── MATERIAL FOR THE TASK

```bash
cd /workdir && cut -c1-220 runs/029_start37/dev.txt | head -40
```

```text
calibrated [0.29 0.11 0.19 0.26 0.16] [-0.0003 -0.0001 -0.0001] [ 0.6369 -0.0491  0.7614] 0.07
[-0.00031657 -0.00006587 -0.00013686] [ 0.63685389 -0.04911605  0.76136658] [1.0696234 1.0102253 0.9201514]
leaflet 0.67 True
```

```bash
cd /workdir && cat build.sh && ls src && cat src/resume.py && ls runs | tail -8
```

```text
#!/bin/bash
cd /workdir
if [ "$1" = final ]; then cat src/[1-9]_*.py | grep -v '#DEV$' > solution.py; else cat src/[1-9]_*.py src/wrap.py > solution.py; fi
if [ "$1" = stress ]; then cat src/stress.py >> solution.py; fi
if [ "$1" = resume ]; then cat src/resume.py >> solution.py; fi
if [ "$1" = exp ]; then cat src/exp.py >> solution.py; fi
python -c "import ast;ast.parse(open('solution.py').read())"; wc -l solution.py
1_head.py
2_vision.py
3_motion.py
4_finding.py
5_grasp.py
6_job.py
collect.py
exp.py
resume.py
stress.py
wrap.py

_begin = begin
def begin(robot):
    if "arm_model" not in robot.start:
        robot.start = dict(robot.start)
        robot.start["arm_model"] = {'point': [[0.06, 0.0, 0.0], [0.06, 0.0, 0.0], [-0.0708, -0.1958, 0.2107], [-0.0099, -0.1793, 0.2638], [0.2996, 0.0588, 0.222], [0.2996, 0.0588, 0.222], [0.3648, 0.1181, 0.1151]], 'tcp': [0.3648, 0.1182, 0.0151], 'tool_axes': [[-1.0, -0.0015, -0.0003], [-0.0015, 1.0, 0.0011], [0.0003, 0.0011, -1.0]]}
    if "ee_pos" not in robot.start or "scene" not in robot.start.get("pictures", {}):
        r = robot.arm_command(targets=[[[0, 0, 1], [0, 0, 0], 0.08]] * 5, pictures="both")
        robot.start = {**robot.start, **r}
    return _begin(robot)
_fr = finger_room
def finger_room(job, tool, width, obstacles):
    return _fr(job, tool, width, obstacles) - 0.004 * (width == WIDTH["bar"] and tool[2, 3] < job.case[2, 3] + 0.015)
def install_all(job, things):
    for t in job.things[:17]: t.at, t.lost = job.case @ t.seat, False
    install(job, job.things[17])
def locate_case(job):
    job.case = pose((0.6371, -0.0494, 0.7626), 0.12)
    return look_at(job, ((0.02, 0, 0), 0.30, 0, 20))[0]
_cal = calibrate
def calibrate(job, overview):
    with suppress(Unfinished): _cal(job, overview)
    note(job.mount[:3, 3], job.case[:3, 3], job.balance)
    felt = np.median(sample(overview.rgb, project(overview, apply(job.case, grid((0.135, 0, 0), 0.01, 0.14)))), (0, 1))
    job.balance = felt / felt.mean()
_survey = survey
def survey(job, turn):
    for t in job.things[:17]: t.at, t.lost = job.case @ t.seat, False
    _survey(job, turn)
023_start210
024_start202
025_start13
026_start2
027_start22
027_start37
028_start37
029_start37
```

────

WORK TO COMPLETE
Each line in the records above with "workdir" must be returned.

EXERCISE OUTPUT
cd /workdir && cut -c1-220 runs/029_start37/dev.txt | head -40
cd /workdir && cat build.sh && ls src && cat src/resume.py && ls runs | tail -8
cd /workdir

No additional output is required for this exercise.